眠そうに眉を寄せて、瞼は震えて、唇は欠伸を押し殺している。
「…ん、」
「御船…、おはよう、」
“おはよう”で良いのか、分からないが、
とりあえず声をかける。
「…ん、七瀬…?」
「うん、御船おはよう。」
「…七瀬?」
ハッとしたように御船の目が開かれた。
ガバリと跳ね起きて、顔に当てていた手をゆっくり、七瀬の頰に乗せた。
「…気が付いたのか?」
「…おかげさまで。」
気恥ずかしくなって少し顔を俯ける。
あんまり思い出したくないが、昨日の夜(もしかしたら今日かもしれないけど、ていうか今何時だ?)は結構、凄いことを言ってしまった気がする。色々と。
素面で、しかもこんな明るい所で顔を合わせるのは恥ずかしい。
しかし、なおも御船は七瀬を覗き込み、頰にやった手を今度は額に持って行った。
「具合は?どこか痛いところはないのか?」
「…ない。大丈夫だ。」
本当は握り締められた手が少し痛いけど。
「…熱も、ないな。」
確認するように呟いた後で、御船がガバリと七瀬を抱きすくめた。重なった御船の身体こそ、高熱の時のように熱かった。七瀬の胸もジンと熱くなる。
「七瀬……、七瀬…。」
「…ごめん、御船、心配かけて。」
「本当に、帰って来たんだな?」
肩に顔を埋めながら、御船が問う。
七瀬は小さく頷いた。
ーーー帰って来たよ、
「うん…、もう大丈夫。」
そっと御船の背中に手を回し、七瀬も小さく抱き返す。御船は更に力を強めて抱き締めた。
そして七瀬の肩の上で小さく呻いた。
「…もう、しばらく屋上へは行くな。
俺の心臓が止まるから。」
「…悪い。
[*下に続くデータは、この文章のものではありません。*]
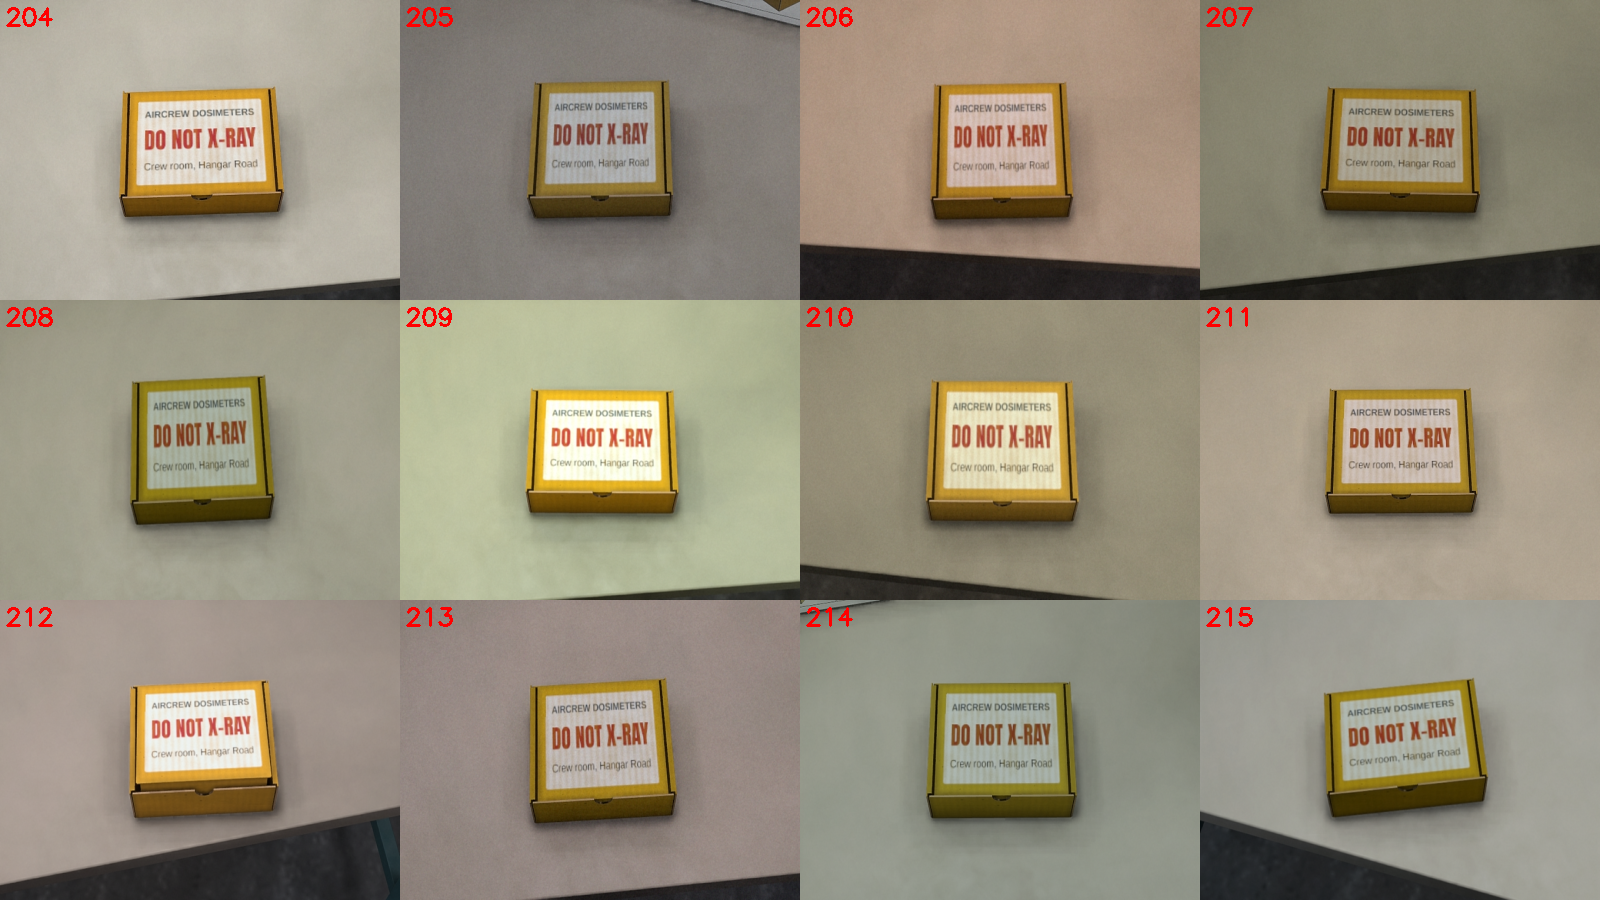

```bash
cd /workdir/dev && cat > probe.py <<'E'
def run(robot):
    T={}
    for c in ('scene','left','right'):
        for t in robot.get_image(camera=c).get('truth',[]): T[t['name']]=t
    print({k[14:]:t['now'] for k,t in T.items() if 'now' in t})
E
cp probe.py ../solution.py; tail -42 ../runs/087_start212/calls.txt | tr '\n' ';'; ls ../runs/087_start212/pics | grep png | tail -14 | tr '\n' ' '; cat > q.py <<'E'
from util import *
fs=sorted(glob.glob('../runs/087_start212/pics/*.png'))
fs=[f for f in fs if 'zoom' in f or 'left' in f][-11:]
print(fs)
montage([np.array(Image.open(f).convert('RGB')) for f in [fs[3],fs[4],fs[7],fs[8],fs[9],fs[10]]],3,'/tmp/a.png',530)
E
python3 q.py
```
」
その切なそうな声に、七瀬の胸も詰まった。
「七瀬、」
そして、抱き締めていた身体を少し離して、
もう一度確認するように、七瀬を眺めた。
「本当に気分が悪かったりしないんだな?」
「うん、」
「苦しかったり吐きそうだったり、」
「ない、」
「痛いところも?」
「ないよ、」
ーーー未だ握り締められている手以外は。
とは言えずに、しつこいくらいの御船の質問に
しっかり力強く答える。
御船が心配するのは無理もない。
病人が屋上で飛び降りようとしたのを目の当たりにすれば、念入りになるのは当然だ。
本当に大丈夫だ、と言った七瀬の顔をじいっとしばらく見つめた後で、御船は七瀬をベッドの上に押し倒した。
「御船…ッ?」
ベッドの柔らかい感触を背中に感じたのと同時に、唇の上に熱いものが重なった。